If Parker still lacks the otherworldly vision and creativity (and this is debatable) that Paul, Irving, or Steve Nash before them, have, he’s mastered the Spurs system to a degree it hardly matters. Parker knows every release valve in his offense for every action a defense might take against him.
As the Clippers overloaded the strong side, he simply found Green or Gary Neal in the corner. When they crowded the baseline, it was a kick out to Duncan popping out to the top of the key. Trying to trap and hedge on high pick-and-rolls left Matt Bonner open for 3 at the top of the key with multiple options to swing the ball to along the perimeter.
When the Clippers managed to clog up driving lanes, the Spurs simply ran Parker off a series of screens where Parker is the best cutting point guard in the NBA, shaking free for several open layups.
Sans Parker, the Spurs system can still operate efficiently in small windows. In a second quarter lineup without the Big Three the Spurs managed to hold off the Clippers despite lacking a primary offensive playmaker. Without a player capable of creating driving lanes, the Spurs simply moved bodies and the ball, swinging passes from side-to-side patiently until it caught the defense in a compromised position to initiate their drive-and-kick game.
The Clippers offensive schemes offer no such reprieves for Paul. By and large they find different ways to initiate the action through Paul and let his brilliance guide them. Remove transition and second chance points, however, and such an approach can prove too daunting a burden for even the best point guard unless another player can step up with great individual plays.

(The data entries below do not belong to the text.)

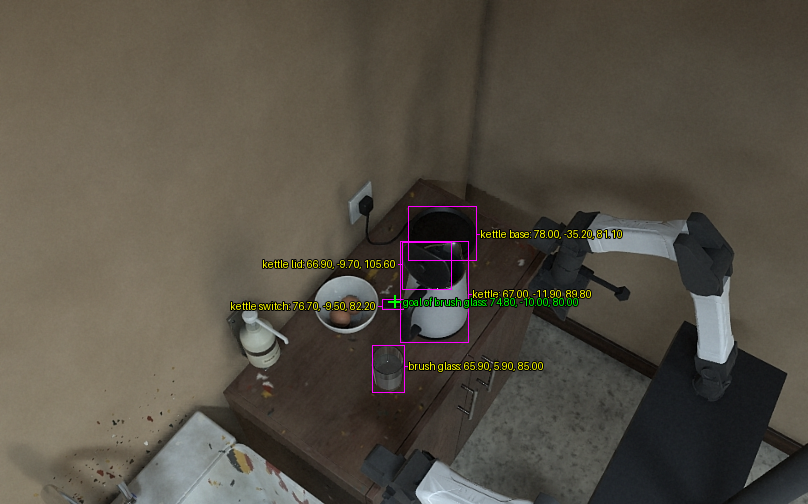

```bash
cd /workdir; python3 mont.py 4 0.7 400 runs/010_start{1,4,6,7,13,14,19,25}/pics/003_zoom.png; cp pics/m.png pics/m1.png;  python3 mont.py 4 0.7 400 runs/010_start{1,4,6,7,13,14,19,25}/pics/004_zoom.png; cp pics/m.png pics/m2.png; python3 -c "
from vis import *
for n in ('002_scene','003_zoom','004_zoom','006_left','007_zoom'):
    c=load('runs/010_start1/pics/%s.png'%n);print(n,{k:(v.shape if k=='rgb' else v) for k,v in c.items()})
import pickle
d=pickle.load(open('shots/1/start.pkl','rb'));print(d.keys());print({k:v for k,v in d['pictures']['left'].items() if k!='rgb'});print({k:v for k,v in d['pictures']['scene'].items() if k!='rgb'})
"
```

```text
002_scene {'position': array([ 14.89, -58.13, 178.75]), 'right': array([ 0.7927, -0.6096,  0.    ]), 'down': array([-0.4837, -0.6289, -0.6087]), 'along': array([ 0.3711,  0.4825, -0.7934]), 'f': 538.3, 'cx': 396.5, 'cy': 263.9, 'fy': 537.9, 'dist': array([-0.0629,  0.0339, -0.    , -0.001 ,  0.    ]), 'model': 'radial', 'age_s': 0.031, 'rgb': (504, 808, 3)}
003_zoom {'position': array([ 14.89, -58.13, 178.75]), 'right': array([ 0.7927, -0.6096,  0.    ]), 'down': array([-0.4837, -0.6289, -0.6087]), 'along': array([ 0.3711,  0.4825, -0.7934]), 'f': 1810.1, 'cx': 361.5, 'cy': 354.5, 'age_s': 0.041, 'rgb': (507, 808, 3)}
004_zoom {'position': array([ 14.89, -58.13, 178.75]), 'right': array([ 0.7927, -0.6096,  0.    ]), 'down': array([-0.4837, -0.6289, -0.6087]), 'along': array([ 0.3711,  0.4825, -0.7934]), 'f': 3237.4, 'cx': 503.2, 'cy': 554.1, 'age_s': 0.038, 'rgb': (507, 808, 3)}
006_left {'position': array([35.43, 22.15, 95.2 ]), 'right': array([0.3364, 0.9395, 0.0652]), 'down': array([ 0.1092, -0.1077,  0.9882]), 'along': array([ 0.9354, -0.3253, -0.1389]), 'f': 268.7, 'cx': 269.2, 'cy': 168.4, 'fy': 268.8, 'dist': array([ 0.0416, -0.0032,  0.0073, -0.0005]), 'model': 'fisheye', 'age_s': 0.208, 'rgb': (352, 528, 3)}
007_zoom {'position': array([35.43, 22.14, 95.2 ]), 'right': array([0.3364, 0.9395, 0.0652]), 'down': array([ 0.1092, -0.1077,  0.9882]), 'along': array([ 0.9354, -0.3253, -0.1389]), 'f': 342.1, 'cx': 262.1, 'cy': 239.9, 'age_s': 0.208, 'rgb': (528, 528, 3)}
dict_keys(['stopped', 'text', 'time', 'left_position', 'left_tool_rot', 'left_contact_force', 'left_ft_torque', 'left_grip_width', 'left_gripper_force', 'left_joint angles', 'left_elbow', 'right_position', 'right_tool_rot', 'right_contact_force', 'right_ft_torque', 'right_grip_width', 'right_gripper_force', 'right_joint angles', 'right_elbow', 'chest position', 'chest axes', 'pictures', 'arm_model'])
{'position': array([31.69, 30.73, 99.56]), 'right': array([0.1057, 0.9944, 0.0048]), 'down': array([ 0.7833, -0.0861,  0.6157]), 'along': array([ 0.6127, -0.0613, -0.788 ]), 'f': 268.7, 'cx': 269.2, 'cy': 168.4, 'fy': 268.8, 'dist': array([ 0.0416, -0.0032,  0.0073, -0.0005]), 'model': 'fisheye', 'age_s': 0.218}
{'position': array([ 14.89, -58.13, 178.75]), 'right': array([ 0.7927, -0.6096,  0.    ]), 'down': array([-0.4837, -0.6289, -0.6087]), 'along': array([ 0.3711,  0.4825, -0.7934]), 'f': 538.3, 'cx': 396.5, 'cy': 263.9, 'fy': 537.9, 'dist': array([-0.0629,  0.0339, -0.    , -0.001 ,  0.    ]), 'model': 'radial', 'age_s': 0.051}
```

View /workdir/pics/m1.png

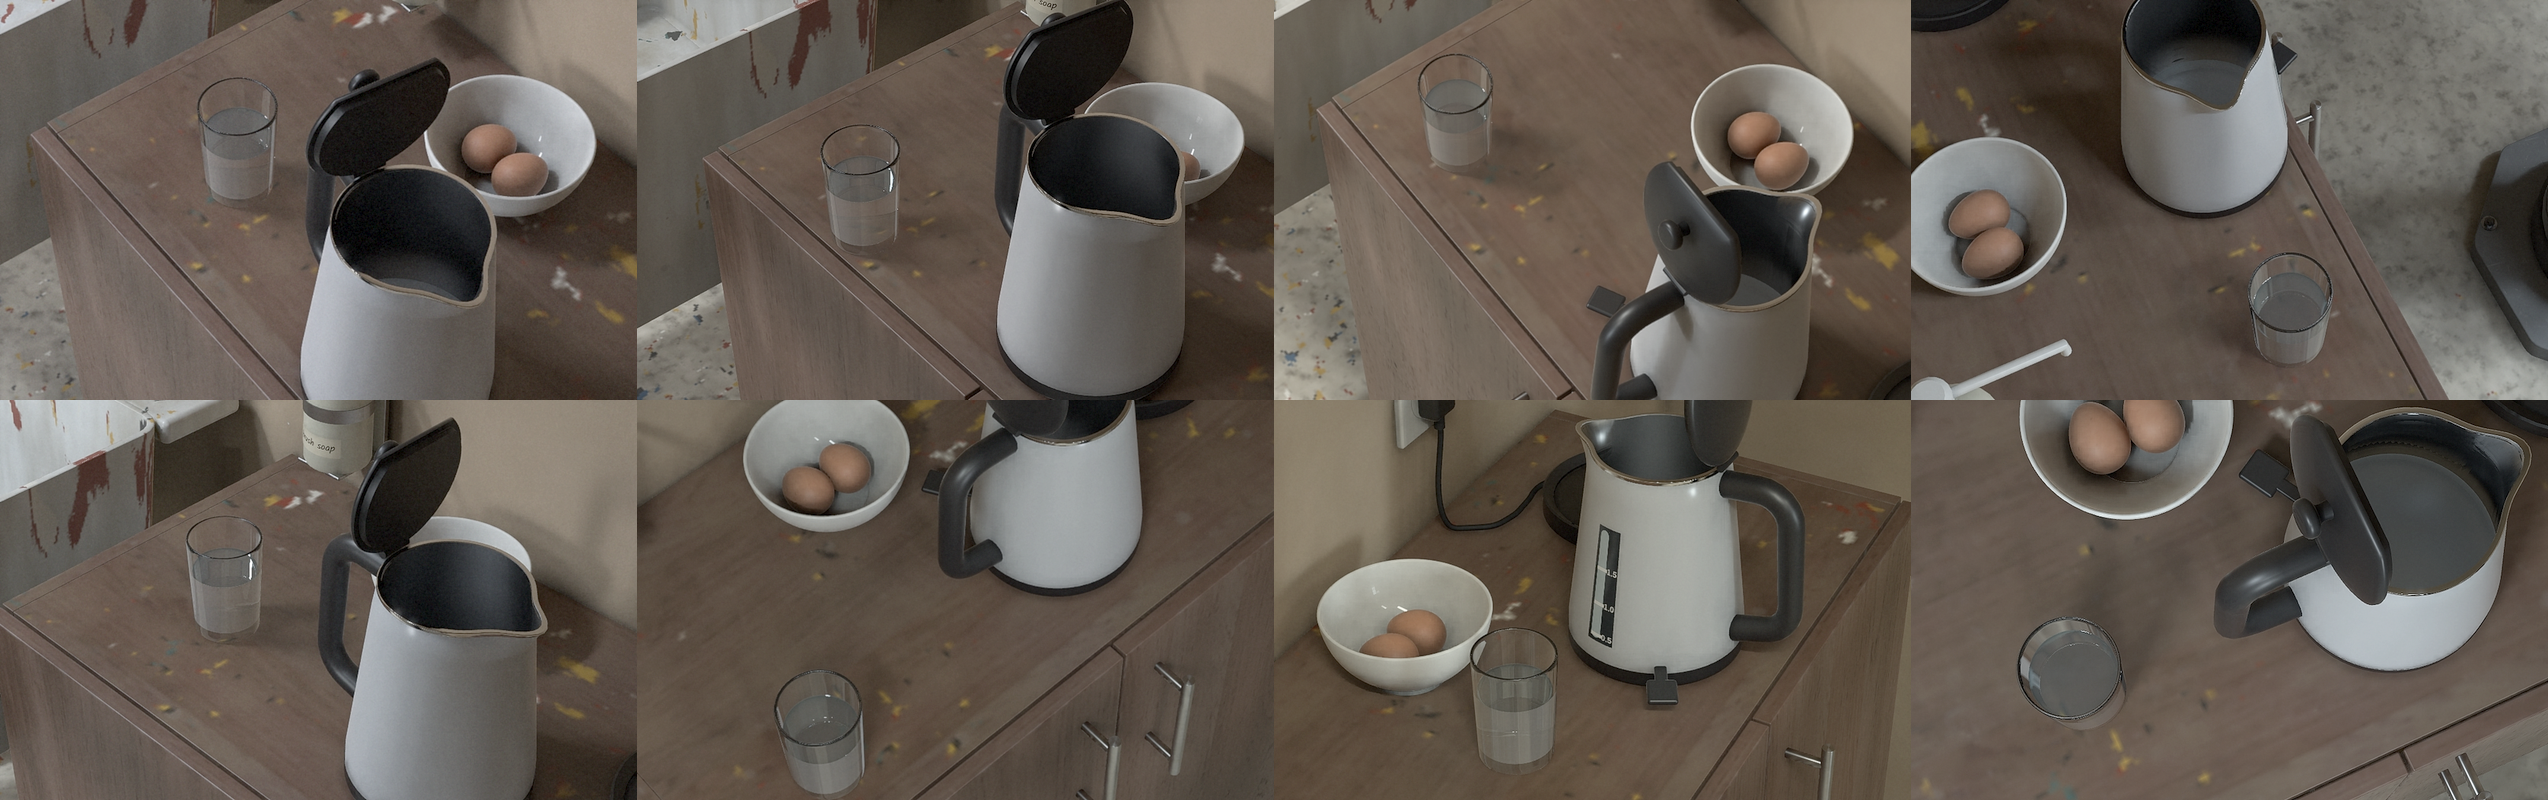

Gregg Popovich’s system keeps the Spurs the better team, and gives Parker the tools to have the steadier season between he and Paul. But as beneficial as it is to Parker, it’s ultimately smoke and mirrors in a drawn out playoff series against a locked in, disciplined defense without him.
The Spurs second unit offense works for open shots, and when left to their own devices, can find themselves working too hard for easy shots. Parker’s ability to create the easy play drives everything else the Spurs do offensively.
Is he the best point guard in the NBA? No, and he likely never will be. But he executes the NBA’s best system as flawlessly as possible while creating enough plays outside of it that the difference in head-to-head matchups is negligible.